Tendo em vista o melhoramento do processo de formação de professores, o PIBID possibilita aos graduandos a integração teórico-prática em sua área de conhecimento durante toda a graduação, divergindo dos moldes curriculares normativos, que como aponta Rodrigues (2015), primeiro apresenta a ciência; depois, a sua aplicação, e por último, o estágio supervisionado que supõe a aplicação pelo estudante de conhecimentos técnicos e profissionais adquiridos ao longo de sua formação universitária. O programa possibilita ao graduando transitar pelo conhecimento teórico advindo da academia, juntamente com os conhecimentos oriundos das vivências dos estudantes, trabalhando de maneira efetiva, com o, denominado por Veiga Neto, “saber escolar”, que nada mais é que o “[...] conhecimento acadêmico que, num complicado processo de transposição didática, [é] transformado, adaptado e recontextualizado para depois ser ensinado” (VIEGA NETO – p. 40).

Para tanto, essa aproximação do saber acadêmico com o saber escolar estabelece, não somente uma ruptura nos moldes de currículos normativos, mas também reconfigura os modelos de formação técnica e prática, que delineiam, segundo Rodrigues (2015) que os professores em formação devem compreender primeiramente a teoria na universidade para depois ir às escolas aplicar e praticar o que aprenderam (racionalidade técnica) ou que os conhecimentos necessários para o desempenho e exercício da profissão se dá somente no exercício da função (racionalidade prática).  Por isso, o programa contribui na formação de professores ao passo que trabalha com ambas perspectivas de maneira concomitante. 

A Universidade do Estado de Santa Catarina – UDESC, aderiu ao programa no edital CAPES 01/2011,e segundo Martins (2015): 

As ações propostas, em Geografia, visam, acima de tudo, pensar alternativas para o ensino desta ciência na educação básica, propiciando a pesquisa da realidade escolar e profissional por meio de um processo de estudo e problematização das questões que envolvem a docência. (MARTINS, 2015, p. 45)

Sendo assim, além das idas a escola para socialização de projetos e oficinas, o Pibid Geografia[2] proporciona aos bolsistas a participação em eventos e a aproximação da escrita acadêmica.

Na perspectiva de pensar propostas e alternativas para o ensino de geografia, o grupo do PIBID trabalha na perspectiva de que o currículo não é vinculado somente “como um fenômeno eminentemente escolar” (COSTA, WORTMANN e BONIN, 2016, p. 521), mas sim, que este tem o potencial de ser vislumbrado em artefatos culturais como filmes, revistas, séries televisivas, músicas e outros.

Atualmente o grupo é composto por cerca de oito bolsistas, entre remunerados e voluntários, que atuam no ensino fundamental de uma escola da Rede Estadual de Ensino de Santa Catarina com projetos e oficinas vinculados ao conteúdo programático das turmas. Algumas das oficinas que foram aplicadas no ano de 2017 trabalharam com a temática regiões e regionalização através de brincadeiras como cabra cega e caça ao tesouro. Outras, abordaram a temática de astronomia construindo nebulosas em utensílios recicláveis e outros.

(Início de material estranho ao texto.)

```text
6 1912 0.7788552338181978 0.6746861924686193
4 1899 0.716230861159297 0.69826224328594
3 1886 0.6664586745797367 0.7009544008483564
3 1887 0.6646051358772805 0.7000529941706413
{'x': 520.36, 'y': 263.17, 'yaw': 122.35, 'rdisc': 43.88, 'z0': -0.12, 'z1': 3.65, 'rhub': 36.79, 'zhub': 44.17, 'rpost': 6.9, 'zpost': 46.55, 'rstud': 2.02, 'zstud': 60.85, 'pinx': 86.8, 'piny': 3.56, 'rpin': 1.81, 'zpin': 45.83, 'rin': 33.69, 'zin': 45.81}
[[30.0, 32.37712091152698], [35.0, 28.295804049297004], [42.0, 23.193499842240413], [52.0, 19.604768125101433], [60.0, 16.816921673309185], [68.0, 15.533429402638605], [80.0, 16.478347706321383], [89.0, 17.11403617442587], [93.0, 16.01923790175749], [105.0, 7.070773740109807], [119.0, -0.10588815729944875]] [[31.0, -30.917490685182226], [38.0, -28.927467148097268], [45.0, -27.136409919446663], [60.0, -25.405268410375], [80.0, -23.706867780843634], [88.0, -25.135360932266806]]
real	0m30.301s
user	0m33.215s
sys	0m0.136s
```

[1] Disponível em: <http://www.planalto.gov.br/ccivil_03/_ato2007-2010/2010/decreto/d7219.htm>

[2]  O PIBID Geografia da UDESC é orientado por duas professoras que coordenam dois grupos de trabalho. Este relato apresenta as práticas realizadas pelos bolsistas que estão sob a tutoria da Professora Doutora Rosa Elisabete M. W. Martins. 


Texto completo:

PDF

Referências


COSTA, M. V. WORTMANN, M. L. BONIN, I.T. Contribuições dos estudos culturais às pesquisas sobre currículo – uma revisão. Currículo sem Fronteiras, v. 16, n. 3, p. 509-541, set/dez. 2016.

MAKOWIECKY, S. Por uma educa-ação plena: a UDESC e o PIBID. In: Martins, R. E. M. W. e Rossato, L. (Org.). Reflexões sobre as experiências do PIBID na UDESC. 01 ed. Santa Cruz do Sul/RS: EDUNISC, 2015, v. 01, p. 15-39.

MARTINS, R. E. M. W. PIBID Geografia da FAED/UDESC: experimentações na iniciação a docência. In: Martins, R. E. M. W. e Rossato, L. (Org.). Reflexões sobre as experiências do PIBID na UDESC. 01 ed. Santa Cruz do Sul/RS: EDUNISC, 2015, v. 01, p. 41-56.

RODRIGUES, R. C. C. A FORMAÇÃO DOCENTE: PIBID E O ESTÁGIO

SUPERVISIONADO. 2015. Dissertação (mestrado em educação) – Pontífica Universidade Católica de São Paulo – PUC-SP, São Paulo: PUC/SP, 2015.

VEIGA NETO, A. J. Cultura e currículo. Porto Alegre: Contrapontos, 2002.


Apontamentos

  • Não há apontamentos.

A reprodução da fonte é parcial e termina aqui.